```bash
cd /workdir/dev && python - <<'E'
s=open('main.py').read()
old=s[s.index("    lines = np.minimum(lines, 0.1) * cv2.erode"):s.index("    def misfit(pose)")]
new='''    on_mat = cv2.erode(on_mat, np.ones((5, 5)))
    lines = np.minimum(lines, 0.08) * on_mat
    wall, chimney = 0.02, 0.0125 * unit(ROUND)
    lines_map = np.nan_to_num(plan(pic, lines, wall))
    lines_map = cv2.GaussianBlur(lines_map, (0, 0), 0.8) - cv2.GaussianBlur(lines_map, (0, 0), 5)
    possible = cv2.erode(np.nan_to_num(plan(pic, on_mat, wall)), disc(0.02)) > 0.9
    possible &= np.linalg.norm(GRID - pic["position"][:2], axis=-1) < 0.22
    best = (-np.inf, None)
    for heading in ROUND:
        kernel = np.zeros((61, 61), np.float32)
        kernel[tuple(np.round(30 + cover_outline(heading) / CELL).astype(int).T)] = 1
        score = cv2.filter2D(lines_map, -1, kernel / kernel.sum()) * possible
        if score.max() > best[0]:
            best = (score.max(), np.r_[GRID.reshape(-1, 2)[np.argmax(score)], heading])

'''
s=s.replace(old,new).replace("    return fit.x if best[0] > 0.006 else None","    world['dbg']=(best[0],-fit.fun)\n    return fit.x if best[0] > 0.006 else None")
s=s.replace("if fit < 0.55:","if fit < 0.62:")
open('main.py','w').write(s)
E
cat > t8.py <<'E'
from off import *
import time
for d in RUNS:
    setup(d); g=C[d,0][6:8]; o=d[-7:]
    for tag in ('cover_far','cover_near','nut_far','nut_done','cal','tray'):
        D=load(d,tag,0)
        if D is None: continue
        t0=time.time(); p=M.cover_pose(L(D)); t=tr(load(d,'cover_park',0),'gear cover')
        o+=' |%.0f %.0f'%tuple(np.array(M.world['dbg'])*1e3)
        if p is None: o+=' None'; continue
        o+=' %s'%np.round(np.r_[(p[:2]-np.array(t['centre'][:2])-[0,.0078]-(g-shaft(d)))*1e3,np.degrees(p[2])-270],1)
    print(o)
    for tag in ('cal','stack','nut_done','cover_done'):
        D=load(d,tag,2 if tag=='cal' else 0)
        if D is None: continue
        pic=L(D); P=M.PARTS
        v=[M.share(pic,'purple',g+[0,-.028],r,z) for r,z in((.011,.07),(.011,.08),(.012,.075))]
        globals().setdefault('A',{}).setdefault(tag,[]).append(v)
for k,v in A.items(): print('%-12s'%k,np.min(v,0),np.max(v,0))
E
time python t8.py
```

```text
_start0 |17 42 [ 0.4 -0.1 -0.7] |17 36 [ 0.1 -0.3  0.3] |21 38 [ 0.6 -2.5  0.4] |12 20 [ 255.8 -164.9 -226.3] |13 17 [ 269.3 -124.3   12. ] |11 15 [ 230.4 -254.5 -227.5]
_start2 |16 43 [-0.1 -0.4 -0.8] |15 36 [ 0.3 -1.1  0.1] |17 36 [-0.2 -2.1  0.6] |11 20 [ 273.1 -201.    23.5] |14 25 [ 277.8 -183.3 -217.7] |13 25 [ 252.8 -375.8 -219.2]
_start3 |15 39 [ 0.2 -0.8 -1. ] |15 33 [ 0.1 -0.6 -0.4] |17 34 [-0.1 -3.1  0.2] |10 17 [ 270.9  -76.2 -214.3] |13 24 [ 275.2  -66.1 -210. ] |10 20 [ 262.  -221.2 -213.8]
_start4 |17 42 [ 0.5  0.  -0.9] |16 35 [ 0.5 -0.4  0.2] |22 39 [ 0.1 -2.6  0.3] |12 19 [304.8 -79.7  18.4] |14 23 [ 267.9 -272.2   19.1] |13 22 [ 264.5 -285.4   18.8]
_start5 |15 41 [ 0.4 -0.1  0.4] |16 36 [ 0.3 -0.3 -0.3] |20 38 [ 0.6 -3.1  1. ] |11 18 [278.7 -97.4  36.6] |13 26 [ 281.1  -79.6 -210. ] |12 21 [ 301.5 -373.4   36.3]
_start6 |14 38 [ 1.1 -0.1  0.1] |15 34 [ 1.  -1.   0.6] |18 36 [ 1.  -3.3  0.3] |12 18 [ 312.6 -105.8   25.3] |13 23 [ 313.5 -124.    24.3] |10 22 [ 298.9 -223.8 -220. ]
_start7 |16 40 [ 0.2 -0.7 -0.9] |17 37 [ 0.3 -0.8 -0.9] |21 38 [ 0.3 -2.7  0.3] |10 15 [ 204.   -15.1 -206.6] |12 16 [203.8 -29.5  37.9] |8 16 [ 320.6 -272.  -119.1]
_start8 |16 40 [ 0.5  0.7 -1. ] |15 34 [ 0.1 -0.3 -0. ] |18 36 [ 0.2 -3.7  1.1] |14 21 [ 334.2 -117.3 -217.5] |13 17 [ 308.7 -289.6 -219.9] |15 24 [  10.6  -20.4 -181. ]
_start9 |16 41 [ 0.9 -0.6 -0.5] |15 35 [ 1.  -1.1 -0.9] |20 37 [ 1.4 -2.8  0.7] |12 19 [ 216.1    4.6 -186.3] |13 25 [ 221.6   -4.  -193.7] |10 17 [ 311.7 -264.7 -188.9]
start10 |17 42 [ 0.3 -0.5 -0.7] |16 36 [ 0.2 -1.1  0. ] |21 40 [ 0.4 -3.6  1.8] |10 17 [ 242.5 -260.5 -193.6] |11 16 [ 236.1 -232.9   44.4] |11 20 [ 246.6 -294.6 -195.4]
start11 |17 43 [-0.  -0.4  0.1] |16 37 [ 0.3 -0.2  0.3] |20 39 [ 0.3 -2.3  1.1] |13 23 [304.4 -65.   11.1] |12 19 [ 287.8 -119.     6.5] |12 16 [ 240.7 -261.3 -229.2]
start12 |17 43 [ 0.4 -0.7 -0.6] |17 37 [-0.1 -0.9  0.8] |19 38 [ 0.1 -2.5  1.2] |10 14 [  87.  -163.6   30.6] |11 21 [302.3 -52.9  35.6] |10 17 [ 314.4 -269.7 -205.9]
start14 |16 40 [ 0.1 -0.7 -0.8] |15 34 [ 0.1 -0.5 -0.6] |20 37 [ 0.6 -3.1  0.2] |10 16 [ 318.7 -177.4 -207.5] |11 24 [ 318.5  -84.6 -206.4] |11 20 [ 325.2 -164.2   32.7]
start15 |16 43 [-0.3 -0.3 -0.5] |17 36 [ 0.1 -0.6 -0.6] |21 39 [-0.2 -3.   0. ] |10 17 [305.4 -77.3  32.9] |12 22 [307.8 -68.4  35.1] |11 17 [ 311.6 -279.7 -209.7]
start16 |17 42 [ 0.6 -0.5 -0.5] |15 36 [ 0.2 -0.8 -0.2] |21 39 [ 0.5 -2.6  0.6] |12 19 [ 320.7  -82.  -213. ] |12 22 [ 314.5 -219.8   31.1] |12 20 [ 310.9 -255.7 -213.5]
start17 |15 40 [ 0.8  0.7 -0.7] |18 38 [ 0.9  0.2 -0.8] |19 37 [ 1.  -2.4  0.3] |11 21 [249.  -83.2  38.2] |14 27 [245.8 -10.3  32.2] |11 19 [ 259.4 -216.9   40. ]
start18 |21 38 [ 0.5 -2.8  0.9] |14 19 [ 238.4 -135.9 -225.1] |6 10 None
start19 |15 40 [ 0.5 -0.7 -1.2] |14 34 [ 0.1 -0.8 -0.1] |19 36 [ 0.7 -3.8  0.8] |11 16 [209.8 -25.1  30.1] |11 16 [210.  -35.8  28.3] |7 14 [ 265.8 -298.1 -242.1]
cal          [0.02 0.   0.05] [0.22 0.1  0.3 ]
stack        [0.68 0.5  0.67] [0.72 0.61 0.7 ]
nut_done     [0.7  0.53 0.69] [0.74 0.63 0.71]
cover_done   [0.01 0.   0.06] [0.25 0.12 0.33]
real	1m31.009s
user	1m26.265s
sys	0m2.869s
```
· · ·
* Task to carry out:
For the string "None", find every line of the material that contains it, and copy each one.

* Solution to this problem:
    best = (-np.inf, None)
s=s.replace(old,new).replace("    return fit.x if best[0] > 0.006 else None","    world['dbg']=(best[0],-fit.fun)\n    return fit.x if best[0] > 0.006 else None")
        if D is None: continue
        if p is None: o+=' None'; continue
        if D is None: continue
start18 |21 38 [ 0.5 -2.8  0.9] |14 19 [ 238.4 -135.9 -225.1] |6 10 None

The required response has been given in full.